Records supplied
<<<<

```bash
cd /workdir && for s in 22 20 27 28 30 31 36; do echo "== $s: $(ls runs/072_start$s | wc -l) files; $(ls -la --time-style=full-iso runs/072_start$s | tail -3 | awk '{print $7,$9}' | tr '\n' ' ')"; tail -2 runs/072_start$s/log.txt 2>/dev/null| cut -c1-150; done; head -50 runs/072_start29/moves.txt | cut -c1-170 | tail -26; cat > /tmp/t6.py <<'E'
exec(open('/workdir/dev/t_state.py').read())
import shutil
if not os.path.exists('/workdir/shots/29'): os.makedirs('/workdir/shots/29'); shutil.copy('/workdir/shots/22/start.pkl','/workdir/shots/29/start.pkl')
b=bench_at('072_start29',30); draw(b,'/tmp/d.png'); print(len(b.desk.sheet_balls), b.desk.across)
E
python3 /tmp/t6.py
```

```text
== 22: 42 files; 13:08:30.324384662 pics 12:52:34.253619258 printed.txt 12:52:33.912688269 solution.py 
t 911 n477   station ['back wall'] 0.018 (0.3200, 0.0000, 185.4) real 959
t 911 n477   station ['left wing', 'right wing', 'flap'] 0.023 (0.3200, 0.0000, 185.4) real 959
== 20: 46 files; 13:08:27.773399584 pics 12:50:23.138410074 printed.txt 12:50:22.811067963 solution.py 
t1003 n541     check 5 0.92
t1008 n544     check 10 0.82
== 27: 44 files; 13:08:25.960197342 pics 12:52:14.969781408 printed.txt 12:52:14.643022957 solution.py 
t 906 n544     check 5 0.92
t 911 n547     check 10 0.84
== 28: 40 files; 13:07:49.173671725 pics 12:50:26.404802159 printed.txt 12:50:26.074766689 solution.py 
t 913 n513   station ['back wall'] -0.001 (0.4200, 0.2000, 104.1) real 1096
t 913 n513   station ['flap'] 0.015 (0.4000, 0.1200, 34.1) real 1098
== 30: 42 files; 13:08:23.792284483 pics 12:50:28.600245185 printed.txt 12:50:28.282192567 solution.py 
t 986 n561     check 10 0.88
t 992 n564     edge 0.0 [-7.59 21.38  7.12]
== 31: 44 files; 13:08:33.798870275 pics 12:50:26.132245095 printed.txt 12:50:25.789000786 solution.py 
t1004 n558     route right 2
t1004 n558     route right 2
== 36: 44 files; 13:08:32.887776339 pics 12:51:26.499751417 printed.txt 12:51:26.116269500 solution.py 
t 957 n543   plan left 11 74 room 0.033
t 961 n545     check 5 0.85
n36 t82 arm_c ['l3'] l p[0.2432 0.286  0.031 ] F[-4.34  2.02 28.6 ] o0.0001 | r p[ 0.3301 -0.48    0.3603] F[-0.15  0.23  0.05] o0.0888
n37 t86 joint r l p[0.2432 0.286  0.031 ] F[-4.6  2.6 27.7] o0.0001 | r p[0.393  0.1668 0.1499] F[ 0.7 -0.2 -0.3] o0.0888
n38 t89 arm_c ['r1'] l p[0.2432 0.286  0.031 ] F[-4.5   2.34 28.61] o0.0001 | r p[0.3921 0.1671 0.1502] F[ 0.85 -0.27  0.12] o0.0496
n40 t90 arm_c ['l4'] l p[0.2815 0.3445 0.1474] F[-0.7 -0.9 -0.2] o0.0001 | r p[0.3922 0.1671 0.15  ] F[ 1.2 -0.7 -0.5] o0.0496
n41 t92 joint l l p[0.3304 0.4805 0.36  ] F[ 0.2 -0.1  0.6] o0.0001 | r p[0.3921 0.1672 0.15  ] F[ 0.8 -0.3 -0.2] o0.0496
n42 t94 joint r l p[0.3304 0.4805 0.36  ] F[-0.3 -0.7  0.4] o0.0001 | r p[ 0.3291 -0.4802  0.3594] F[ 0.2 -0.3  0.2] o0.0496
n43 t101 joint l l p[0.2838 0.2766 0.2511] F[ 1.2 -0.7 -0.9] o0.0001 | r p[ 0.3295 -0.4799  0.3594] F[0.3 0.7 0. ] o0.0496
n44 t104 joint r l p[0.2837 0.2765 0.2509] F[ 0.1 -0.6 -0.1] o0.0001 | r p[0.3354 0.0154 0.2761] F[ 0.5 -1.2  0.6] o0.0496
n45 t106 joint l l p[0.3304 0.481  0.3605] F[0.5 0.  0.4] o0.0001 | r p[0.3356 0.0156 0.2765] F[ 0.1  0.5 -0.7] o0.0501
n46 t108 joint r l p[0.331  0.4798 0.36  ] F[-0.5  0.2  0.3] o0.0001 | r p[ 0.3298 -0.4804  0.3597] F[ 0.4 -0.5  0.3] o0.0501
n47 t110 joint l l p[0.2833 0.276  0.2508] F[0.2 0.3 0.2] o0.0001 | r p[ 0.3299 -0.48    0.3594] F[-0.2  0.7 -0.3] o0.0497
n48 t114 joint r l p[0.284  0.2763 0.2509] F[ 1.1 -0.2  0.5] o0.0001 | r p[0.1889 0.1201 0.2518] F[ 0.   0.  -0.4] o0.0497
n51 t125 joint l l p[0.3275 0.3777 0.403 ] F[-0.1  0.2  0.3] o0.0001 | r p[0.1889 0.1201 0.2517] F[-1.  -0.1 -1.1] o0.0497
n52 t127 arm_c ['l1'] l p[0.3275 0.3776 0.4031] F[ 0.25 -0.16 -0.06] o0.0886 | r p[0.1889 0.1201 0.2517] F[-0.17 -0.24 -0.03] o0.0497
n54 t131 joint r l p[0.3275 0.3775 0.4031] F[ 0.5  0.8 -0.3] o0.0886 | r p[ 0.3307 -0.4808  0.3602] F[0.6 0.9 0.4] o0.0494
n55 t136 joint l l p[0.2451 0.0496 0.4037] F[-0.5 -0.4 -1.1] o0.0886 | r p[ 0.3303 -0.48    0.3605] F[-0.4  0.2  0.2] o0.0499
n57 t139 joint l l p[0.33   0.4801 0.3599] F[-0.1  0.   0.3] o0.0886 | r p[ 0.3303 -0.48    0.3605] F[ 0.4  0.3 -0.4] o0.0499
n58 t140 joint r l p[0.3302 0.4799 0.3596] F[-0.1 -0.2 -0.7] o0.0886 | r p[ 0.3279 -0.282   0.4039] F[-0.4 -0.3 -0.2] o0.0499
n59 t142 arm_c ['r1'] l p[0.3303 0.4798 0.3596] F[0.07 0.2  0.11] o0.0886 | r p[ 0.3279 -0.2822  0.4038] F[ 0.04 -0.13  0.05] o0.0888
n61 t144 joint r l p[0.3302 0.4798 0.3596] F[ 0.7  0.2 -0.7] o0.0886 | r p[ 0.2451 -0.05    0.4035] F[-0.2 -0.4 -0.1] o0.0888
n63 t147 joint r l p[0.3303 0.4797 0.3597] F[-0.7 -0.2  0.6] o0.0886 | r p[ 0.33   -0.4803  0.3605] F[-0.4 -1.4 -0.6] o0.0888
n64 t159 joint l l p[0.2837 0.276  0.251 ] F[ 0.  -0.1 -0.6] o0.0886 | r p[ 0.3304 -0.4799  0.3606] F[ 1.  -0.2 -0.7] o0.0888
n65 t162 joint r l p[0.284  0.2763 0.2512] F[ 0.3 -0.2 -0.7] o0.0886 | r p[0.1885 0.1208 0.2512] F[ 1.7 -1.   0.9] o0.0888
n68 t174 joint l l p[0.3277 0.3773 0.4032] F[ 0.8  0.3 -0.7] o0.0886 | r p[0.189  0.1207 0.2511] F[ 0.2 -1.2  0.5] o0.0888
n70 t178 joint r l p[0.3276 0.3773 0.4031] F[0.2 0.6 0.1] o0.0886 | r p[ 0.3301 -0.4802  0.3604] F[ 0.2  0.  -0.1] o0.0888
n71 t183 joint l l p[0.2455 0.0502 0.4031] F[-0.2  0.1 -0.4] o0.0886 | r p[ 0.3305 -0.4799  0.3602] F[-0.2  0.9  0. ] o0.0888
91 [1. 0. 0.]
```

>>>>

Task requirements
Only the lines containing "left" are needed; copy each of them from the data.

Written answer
t 911 n477   station ['left wing', 'right wing', 'flap'] 0.023 (0.3200, 0.0000, 185.4) real 959
t 957 n543   plan left 11 74 room 0.033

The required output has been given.